July 05, 2021

Redefining culture — A conversation with Maureen Crawford Hentz

Heading back to the workplace is turning out to be a far more complex issue than many of us may have guessed. Polarizing conversations are likely splitting some company cultures, and the realization has set in that there is no silver bullet to accommodate every employee’s needs. As we head into this next phase of work, it’s imperative that we move thoughtfully and with great care.

For our fourth and final installment of the Redefining Work series, we spoke with Maureen Crawford Hentz, Bravely Pro and VP of HR at A.W. Chesterton Manufacturing. “We’re in a singular moment here. What we thought was impossible was proved to be possible.” Many organizations have been shocked to find a long list of benefits for remote workers beyond just the employee experience. Performance and productivity have been up since knowledge workers went remote. “Our company [A.W. Chesterton] is 132 years old. If we can navigate the change to a remote workforce, anyone can.” 
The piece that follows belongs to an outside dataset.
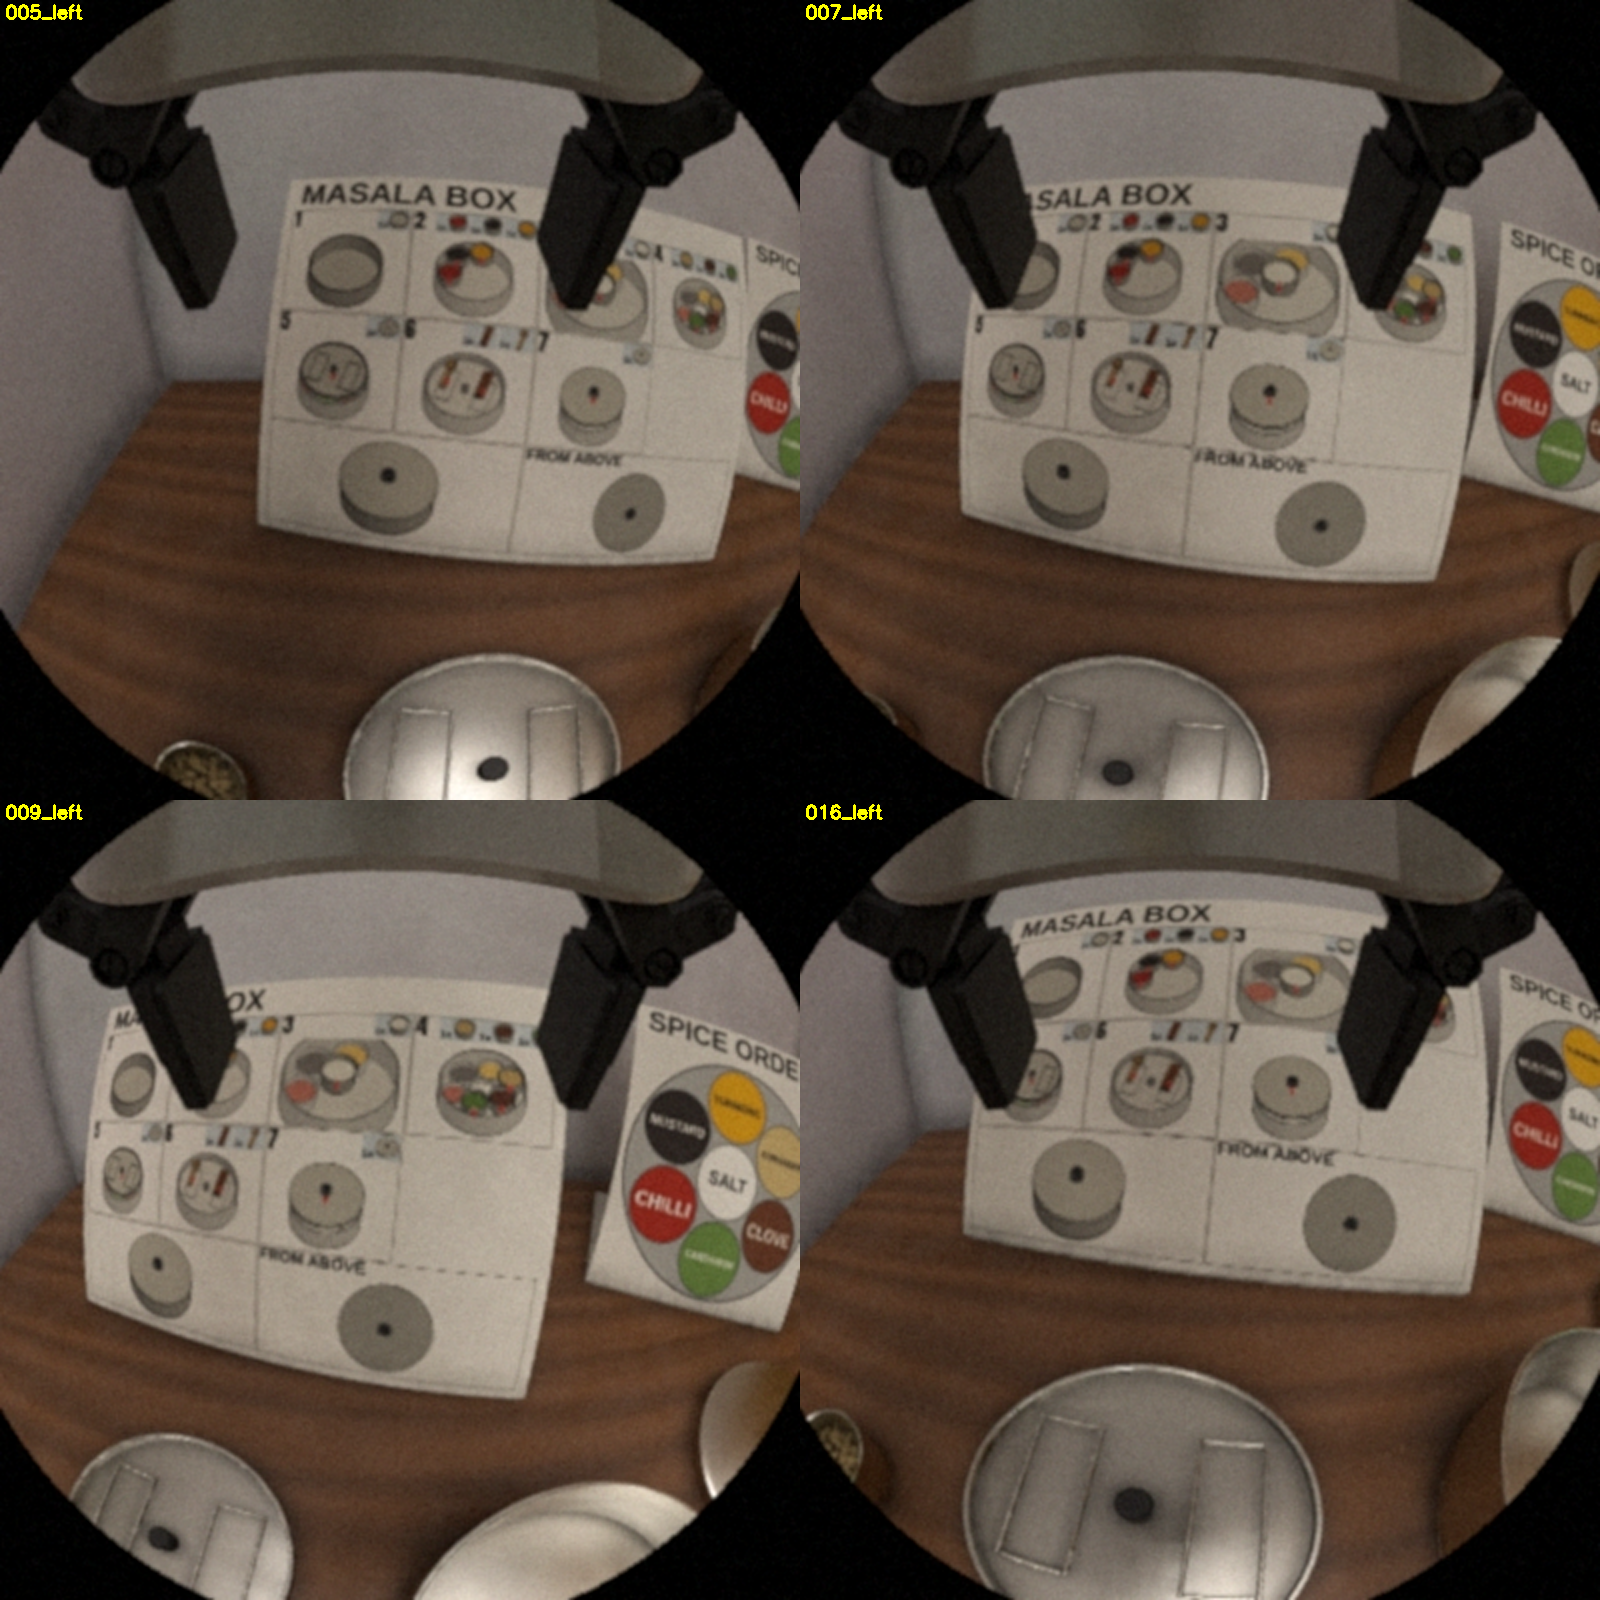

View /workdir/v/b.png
Curate a culture of authenticity.

In recent years, employees have been encouraged to “bring their authentic selves” to the workplace to cultivate a sense of inclusion and belonging. It’s often unclear what that means, and it can feel more like a trendy platitude than a genuine sentiment. Crawford Hentz offers that “bringing your whole self to work is about curating a culture where it’s safe to say things like: ‘I’ve really been struggling with depression lately,’ or, ‘ I went to a Pride march and I saw a kid booed and I can’t get it out of my head today,’ or ‘My kids have to be dropped off at 9 and I’m supposed to be in the office at 9, and I can’t do both.’” Unfortunately, the structural support for people “bringings their full selves” hasn’t caught up to its popularity as a mantra. It’s on leaders to uphold transparent policies that allow for the “bring your full self” ideal to be lived. 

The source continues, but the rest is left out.